Abed e seus dois irmãos estão sendo cuidados pela avó, mas a vida cotidiana é muito difícil.
“Não há comida nem água”, diz ele. “Estou com dor de estômago por beber água do mar.”
O pai de Kinza Hussein foi morto tentando buscar farinha para fazer pão. Ela é assombrada pela imagem de seu cadáver, trazido para casa para ser enterrado após ser morto por um míssil.
“Ele não tinha olhos e a língua estava cortada”, ela recorda.
“Tudo o que queremos é que a guerra acabe”, diz ela. “Tudo é triste.”
Quase toda a população em Gaza agora depende de distribuição de ajuda para o básico. De acordo com números da ONU, cerca de 1,7 milhão de pessoas foram deslocadas, muitas forçadas a se mover repetidamente em busca de segurança.
Mas a agência infantil da ONU, Unicef, diz que sua maior preocupação é com cerca de 19.000 crianças que estão órfãs ou sem qualquer adulto para cuidar delas.
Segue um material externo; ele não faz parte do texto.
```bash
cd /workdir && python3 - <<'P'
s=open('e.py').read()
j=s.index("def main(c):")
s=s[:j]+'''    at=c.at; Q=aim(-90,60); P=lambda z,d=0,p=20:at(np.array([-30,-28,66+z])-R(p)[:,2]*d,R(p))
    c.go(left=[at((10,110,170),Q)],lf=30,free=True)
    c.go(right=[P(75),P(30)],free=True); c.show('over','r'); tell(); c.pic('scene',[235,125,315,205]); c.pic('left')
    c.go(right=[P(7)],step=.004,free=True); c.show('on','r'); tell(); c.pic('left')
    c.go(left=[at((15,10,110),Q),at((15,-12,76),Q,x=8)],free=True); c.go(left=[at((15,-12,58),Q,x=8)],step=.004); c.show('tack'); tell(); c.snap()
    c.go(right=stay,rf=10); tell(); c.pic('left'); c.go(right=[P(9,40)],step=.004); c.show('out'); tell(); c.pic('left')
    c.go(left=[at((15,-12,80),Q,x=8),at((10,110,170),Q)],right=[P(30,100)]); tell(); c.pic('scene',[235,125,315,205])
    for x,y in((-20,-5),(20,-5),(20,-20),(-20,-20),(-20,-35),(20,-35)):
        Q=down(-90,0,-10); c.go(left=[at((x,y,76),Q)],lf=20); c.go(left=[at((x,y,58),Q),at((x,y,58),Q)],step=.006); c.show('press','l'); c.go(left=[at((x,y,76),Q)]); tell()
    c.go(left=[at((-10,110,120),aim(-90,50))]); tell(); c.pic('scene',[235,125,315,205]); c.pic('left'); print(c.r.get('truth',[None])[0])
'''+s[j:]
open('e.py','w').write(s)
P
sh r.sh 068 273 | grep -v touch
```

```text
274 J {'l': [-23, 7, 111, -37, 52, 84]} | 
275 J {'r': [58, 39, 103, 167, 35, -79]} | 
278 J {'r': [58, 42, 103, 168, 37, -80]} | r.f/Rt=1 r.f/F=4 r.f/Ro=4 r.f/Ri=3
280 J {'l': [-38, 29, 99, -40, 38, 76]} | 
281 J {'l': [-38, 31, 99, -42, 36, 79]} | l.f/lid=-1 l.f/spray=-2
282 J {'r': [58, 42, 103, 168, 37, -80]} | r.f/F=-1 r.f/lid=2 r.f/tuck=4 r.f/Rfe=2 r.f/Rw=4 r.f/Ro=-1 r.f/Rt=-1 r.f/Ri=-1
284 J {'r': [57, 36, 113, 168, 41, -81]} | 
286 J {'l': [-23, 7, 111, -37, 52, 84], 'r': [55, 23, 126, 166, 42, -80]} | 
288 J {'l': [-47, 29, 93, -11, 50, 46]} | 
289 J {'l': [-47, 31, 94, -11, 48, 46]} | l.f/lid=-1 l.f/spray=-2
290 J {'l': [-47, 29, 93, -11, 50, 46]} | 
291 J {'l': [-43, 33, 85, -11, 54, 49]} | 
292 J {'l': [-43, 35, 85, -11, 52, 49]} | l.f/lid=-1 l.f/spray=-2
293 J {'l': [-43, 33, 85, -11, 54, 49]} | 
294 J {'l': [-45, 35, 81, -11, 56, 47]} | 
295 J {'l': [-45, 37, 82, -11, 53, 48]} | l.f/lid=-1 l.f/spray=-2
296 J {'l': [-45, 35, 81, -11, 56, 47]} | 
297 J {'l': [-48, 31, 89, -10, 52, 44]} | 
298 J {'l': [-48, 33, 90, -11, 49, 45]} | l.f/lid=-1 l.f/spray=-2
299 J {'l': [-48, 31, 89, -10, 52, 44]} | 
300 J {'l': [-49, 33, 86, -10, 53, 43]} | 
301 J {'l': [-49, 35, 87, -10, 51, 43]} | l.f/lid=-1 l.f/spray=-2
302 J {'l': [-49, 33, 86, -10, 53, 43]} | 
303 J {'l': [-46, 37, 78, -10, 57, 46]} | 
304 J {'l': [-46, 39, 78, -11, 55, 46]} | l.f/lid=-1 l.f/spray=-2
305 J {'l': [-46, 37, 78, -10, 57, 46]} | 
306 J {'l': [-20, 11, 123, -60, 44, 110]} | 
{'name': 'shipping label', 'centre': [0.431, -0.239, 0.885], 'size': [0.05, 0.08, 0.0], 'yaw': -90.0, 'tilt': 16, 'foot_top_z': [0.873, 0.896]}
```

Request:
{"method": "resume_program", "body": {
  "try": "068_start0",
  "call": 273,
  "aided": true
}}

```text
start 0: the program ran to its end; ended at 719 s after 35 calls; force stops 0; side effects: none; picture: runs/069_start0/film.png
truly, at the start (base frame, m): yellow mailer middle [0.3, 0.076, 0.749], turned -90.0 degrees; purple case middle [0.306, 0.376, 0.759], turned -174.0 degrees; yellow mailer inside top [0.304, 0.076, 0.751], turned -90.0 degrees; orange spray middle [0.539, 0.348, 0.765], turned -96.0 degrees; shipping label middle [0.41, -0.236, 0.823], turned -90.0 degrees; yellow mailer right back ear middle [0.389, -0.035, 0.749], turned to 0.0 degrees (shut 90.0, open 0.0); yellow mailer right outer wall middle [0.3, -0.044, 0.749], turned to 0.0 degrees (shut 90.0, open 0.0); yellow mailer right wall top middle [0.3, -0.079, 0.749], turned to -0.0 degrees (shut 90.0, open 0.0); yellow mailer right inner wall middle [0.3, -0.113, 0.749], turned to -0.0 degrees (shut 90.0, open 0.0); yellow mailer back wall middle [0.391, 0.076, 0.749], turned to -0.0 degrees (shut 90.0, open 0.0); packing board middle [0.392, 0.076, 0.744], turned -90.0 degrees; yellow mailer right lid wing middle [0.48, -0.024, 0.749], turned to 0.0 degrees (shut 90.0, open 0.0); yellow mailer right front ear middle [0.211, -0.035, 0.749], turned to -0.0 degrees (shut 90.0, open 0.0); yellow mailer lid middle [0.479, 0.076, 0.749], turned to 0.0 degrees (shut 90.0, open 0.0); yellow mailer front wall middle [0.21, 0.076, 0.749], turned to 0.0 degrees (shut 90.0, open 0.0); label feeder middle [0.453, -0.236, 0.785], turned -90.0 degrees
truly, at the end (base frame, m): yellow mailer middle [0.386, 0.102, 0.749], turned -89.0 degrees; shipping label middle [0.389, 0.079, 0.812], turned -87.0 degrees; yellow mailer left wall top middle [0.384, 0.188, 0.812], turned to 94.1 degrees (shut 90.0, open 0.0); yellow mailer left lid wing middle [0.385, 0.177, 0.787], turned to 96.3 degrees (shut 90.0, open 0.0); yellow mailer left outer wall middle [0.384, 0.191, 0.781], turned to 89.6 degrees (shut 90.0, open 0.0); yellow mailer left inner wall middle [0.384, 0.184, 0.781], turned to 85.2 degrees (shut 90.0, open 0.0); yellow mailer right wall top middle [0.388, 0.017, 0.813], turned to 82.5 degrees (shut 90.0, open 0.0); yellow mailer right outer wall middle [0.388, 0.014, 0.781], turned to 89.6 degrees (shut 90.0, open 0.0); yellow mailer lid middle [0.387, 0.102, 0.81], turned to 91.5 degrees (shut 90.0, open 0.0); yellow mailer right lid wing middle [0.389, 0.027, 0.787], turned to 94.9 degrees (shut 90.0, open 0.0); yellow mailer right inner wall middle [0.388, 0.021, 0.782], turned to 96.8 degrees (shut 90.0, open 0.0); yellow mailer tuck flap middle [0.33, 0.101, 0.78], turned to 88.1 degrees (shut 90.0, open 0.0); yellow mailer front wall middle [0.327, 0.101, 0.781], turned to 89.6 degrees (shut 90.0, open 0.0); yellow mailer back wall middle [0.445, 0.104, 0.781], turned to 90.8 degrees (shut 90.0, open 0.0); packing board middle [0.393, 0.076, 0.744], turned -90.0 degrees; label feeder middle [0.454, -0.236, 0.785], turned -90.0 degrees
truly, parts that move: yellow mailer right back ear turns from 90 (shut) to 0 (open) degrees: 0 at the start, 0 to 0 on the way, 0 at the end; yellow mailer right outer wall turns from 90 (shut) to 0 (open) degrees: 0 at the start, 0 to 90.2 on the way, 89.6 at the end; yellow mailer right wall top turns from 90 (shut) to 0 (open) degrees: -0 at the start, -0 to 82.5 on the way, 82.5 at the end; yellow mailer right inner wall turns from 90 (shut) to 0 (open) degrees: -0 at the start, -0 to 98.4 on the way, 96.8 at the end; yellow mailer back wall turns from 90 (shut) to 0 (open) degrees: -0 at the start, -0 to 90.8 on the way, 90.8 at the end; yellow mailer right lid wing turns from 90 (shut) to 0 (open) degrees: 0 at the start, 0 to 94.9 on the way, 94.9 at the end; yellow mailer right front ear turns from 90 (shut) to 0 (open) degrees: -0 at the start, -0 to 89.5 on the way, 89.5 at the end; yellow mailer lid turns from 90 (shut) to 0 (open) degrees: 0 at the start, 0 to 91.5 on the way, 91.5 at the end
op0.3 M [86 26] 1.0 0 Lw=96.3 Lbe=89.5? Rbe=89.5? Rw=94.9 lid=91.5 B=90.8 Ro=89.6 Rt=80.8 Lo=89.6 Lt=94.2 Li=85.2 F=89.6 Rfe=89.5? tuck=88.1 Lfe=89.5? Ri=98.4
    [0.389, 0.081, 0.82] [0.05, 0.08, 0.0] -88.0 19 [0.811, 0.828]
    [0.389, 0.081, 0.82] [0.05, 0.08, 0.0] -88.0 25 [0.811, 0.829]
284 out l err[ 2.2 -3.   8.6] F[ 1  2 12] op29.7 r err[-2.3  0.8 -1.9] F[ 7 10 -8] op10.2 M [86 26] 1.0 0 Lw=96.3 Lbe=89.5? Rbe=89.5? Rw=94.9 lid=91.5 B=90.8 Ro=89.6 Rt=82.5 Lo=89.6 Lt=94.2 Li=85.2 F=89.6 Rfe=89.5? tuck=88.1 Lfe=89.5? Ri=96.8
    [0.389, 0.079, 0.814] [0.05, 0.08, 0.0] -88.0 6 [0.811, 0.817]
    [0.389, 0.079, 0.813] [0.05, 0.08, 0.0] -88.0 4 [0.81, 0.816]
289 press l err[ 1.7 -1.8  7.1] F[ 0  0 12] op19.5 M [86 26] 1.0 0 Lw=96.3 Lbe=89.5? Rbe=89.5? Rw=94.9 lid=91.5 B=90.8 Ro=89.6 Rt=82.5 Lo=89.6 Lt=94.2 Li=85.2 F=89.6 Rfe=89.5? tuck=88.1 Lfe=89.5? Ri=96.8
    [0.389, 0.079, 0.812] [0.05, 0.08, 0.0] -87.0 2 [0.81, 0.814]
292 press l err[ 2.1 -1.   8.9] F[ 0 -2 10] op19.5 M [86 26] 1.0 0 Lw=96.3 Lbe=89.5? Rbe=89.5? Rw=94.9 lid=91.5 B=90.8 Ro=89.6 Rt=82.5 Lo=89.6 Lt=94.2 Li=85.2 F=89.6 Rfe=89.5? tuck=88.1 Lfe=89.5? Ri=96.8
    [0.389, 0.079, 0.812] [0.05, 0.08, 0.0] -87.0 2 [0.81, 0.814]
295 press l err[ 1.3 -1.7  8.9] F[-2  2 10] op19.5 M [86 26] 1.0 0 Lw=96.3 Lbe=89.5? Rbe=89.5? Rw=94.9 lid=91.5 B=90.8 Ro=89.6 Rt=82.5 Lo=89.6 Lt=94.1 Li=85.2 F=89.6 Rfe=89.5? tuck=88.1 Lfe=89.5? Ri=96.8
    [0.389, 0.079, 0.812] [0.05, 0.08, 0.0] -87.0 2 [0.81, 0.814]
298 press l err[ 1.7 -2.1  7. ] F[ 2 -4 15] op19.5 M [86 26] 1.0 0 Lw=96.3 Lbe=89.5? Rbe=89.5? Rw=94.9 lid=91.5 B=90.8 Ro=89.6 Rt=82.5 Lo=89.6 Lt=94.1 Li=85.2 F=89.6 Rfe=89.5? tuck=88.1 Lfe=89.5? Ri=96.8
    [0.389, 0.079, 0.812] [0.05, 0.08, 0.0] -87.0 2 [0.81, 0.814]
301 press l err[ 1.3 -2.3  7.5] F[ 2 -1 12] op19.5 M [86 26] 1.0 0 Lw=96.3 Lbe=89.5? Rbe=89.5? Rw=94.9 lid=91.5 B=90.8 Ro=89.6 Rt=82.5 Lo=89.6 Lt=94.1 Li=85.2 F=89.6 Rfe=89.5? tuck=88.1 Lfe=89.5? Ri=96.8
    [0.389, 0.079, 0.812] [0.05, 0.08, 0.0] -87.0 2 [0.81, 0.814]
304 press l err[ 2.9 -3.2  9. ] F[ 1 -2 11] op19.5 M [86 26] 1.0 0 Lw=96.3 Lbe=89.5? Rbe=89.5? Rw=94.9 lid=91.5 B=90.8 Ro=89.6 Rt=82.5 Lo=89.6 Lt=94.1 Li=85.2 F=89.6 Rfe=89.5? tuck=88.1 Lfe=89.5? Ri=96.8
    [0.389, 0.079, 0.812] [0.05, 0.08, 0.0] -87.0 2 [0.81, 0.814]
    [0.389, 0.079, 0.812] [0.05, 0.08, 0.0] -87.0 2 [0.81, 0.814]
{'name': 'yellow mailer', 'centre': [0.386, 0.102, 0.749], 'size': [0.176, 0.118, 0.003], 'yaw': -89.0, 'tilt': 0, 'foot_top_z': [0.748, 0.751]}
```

“Muitas dessas crianças foram encontradas sob os escombros ou perderam os pais no bombardeio de suas casas”, diz Jonathan Crickx, chefe de comunicações da Unicef Palestina, de Rafah, no sul de Gaza. Outros foram encontrados em postos de controle israelenses, hospitais e nas ruas.
“Os mais jovens muitas vezes não conseguem dizer seu nome e até mesmo os mais velhos geralmente estão em choque, então pode ser extremamente difícil identificá-los e potencialmente reagrupá-los com a família estendida.”
Mesmo quando é possível encontrar familiares, eles nem sempre estão em condições de ajudar a cuidar de uma criança enlutada.
“Tenhamos em mente que muitas vezes eles também estão em uma situação muito ruim”, diz Crickx.
“Eles podem ter seus próprios filhos para cuidar e pode ser difícil, quando não impossível, cuidar dessas crianças desacompanhadas e separadas.”
Desde que a guerra começou, a organização sem fins lucrativos SOS Children’s Villages, que atua localmente com a Unicef, diz que tem trabalhado para receber 55 crianças, todas com menos de 10 anos. E empregou uma equipe especializada adicional em Rafah para fornecer ajuda psicológica.
Um funcionário sênior da equipe da SOS conta de uma criança de 4 anos que foi deixada em um posto de controle. Ela foi trazida com mutismo seletivo, um transtorno de ansiedade que a deixou incapaz de falar sobre o que aconteceu com ela e a família. Mas agora, depois de ser recebida com presentes e brincar com outras crianças com quem vive, está progredindo.
A Unicef acredita que quase todas as crianças em Gaza hoje precisam de apoio à saúde mental.
Com suas vidas dilaceradas, mesmo quando houver um cessar-fogo duradouro, muitos ficarão com traumas difíceis de superar.